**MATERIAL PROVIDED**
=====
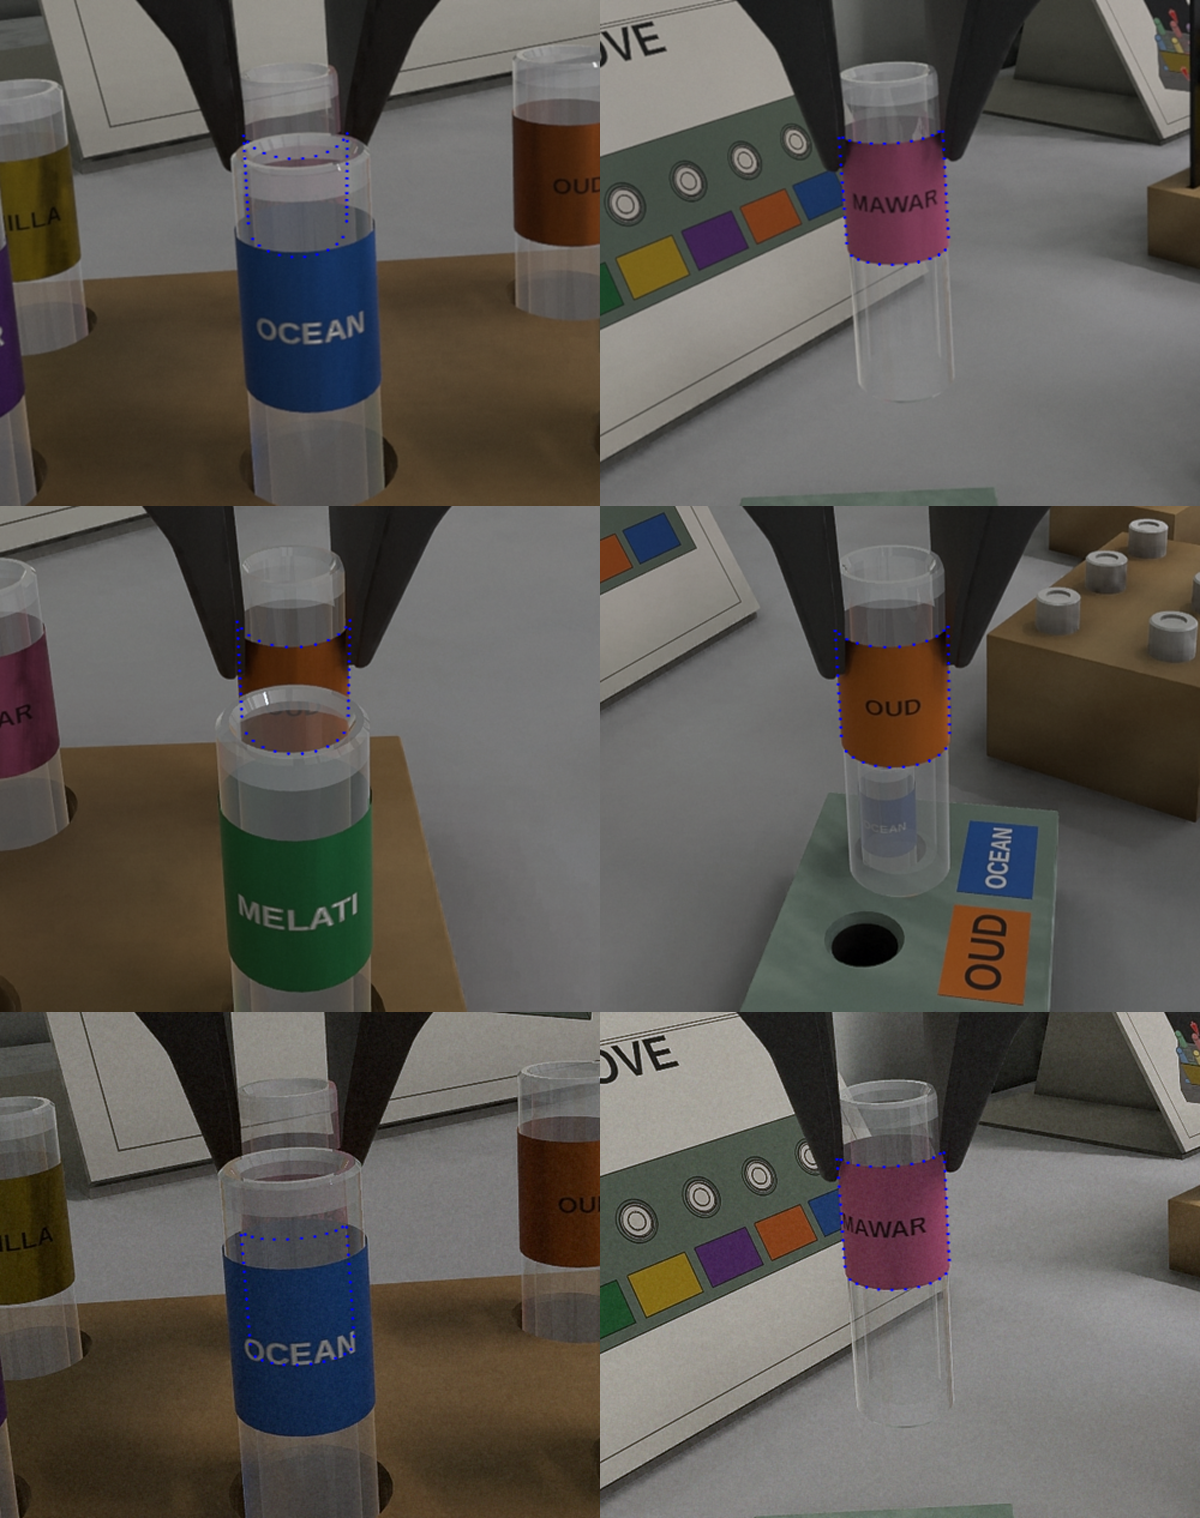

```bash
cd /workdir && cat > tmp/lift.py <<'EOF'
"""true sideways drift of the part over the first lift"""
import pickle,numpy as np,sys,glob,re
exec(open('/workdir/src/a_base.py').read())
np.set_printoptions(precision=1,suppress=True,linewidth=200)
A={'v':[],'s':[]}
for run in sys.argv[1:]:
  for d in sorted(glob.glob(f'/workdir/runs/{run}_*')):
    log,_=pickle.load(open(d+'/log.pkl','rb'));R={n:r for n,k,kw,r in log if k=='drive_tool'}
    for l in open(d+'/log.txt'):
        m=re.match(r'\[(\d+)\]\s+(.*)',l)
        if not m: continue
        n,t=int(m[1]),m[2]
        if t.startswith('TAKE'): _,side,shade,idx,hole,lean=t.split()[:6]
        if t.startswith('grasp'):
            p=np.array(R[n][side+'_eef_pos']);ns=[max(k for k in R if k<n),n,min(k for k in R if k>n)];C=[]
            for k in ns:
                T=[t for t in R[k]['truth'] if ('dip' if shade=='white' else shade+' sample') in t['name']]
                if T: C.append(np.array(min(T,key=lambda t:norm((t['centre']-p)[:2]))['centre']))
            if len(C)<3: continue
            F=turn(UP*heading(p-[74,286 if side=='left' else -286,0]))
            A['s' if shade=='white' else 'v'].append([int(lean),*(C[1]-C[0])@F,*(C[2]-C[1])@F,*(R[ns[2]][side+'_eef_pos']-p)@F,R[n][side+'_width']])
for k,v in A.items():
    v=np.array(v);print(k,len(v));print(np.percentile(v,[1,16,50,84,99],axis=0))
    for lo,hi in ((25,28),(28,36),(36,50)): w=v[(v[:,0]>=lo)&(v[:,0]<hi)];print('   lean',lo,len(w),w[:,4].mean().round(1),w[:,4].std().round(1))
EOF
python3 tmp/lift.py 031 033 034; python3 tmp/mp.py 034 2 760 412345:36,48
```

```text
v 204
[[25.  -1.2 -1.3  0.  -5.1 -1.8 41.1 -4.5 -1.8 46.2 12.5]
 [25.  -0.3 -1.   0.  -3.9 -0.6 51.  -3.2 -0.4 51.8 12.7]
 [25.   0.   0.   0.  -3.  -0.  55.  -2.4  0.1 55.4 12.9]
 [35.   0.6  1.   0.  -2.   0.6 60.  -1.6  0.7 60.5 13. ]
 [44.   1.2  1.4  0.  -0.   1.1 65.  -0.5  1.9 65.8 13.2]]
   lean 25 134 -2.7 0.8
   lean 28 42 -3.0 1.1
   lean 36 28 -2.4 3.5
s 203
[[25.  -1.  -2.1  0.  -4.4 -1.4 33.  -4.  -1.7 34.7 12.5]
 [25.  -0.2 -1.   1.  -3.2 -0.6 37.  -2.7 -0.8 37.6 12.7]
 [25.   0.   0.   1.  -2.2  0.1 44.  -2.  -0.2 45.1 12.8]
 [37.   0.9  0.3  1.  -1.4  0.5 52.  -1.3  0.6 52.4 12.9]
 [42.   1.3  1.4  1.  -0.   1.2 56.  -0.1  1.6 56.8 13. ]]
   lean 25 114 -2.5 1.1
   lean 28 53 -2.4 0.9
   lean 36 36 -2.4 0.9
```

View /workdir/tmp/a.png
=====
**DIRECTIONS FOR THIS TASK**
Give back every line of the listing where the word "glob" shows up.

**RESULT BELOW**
import pickle,numpy as np,sys,glob,re
  for d in sorted(glob.glob(f'/workdir/runs/{run}_*')):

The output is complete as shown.